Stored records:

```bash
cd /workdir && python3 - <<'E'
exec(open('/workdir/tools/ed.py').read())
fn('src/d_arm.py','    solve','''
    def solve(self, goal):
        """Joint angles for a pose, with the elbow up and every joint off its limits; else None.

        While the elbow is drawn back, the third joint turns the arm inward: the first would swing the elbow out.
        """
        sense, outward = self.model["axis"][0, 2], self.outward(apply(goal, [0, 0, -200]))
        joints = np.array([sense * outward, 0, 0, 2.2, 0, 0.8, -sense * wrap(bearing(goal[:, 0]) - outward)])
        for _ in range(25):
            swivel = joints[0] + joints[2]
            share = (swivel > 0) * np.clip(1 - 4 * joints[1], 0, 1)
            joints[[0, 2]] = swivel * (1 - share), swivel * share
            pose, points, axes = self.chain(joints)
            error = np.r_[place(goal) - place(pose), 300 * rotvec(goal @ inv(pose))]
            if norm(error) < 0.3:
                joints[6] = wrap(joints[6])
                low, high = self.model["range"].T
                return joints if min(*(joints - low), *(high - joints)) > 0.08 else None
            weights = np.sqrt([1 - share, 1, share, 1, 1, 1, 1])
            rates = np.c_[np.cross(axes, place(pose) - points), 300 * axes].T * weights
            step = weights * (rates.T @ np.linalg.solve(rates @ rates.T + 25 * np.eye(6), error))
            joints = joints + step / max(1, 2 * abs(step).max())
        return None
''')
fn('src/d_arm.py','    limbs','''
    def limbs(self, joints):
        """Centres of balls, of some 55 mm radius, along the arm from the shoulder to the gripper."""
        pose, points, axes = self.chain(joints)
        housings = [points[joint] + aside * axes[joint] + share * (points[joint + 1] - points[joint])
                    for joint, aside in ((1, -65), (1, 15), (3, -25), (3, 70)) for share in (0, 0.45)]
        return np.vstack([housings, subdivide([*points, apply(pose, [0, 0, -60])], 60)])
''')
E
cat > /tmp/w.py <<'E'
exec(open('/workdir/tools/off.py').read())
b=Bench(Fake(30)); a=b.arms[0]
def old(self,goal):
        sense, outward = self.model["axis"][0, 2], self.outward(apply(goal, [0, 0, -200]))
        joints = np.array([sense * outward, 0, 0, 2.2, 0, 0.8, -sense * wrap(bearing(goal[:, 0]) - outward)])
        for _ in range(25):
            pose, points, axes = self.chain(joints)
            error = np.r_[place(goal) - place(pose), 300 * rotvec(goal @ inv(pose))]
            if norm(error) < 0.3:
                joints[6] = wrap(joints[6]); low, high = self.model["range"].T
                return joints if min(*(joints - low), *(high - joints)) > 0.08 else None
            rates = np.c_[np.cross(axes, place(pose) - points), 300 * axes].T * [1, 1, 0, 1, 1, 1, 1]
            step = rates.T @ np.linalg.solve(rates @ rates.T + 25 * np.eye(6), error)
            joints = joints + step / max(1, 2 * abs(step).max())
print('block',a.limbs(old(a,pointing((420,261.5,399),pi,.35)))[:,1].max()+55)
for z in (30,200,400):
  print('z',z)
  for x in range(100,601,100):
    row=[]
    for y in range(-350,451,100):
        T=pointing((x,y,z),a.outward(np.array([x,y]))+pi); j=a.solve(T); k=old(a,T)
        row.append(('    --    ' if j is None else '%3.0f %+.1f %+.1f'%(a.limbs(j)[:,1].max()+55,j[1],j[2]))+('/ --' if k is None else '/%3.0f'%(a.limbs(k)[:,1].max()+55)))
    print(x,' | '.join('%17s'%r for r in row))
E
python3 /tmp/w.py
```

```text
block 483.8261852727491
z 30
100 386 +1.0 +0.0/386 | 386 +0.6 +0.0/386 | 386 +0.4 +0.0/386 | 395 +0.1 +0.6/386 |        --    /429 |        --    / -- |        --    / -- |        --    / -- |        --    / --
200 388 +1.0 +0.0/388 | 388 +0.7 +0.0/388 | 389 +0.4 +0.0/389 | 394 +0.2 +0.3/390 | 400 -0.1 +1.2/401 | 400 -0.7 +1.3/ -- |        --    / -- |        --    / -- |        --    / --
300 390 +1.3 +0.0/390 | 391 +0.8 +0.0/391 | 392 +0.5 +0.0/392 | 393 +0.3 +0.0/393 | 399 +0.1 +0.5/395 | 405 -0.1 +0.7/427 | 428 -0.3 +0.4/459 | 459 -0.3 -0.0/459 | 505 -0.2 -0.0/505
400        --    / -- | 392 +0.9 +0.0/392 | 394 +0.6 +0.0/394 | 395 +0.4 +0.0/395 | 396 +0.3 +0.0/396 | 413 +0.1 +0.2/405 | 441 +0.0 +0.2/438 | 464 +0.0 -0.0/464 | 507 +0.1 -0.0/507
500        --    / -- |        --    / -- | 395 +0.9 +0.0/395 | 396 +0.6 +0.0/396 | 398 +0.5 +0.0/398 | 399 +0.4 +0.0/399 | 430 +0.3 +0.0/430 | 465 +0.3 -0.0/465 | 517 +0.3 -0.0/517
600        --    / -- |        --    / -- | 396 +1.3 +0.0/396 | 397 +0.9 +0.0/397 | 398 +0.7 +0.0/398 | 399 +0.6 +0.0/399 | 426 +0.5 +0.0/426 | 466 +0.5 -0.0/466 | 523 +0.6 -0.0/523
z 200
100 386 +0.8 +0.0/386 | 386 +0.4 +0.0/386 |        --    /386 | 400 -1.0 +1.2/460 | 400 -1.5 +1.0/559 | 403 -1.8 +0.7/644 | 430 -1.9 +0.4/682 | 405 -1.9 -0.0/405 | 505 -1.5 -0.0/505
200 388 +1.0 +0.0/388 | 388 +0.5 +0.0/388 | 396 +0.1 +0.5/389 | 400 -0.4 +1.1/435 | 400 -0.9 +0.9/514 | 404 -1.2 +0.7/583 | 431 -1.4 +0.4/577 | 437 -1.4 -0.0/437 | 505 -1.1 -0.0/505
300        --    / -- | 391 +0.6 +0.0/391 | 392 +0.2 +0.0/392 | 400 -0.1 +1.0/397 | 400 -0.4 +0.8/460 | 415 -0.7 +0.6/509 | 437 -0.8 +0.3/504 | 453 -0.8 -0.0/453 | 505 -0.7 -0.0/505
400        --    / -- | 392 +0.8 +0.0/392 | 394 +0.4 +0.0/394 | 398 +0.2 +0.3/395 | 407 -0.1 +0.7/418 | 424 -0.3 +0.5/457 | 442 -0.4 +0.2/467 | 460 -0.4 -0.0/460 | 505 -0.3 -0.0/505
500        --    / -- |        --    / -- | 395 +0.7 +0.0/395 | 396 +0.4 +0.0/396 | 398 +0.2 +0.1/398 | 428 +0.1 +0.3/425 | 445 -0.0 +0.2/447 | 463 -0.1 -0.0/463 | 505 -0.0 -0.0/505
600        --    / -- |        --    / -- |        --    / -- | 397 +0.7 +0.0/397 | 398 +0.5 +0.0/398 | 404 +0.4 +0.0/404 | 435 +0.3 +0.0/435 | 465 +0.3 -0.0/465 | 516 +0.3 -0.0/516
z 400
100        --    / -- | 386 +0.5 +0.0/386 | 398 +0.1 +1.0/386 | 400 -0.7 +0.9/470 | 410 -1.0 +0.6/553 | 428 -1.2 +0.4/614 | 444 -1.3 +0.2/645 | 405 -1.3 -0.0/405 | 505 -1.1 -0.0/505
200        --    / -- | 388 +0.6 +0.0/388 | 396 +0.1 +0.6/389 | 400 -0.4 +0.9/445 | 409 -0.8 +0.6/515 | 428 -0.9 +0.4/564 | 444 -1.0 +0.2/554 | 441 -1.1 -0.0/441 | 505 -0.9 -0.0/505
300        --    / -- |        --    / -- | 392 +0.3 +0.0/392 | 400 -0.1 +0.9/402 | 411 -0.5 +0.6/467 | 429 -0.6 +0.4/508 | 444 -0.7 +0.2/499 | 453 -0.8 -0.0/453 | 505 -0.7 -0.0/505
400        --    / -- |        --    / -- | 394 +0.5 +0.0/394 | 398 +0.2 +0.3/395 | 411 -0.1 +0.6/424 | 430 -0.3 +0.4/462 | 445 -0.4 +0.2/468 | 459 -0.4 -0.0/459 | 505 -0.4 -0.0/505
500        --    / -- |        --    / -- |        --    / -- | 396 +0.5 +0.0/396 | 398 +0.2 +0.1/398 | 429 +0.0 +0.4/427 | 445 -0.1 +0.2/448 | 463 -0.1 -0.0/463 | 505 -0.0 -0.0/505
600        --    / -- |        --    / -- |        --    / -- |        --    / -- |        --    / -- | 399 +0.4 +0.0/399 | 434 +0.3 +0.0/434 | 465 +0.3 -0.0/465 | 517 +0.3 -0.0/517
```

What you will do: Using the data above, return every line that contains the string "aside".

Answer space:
        housings = [points[joint] + aside * axes[joint] + share * (points[joint + 1] - points[joint])
                    for joint, aside in ((1, -65), (1, 15), (3, -25), (3, 70)) for share in (0, 0.45)]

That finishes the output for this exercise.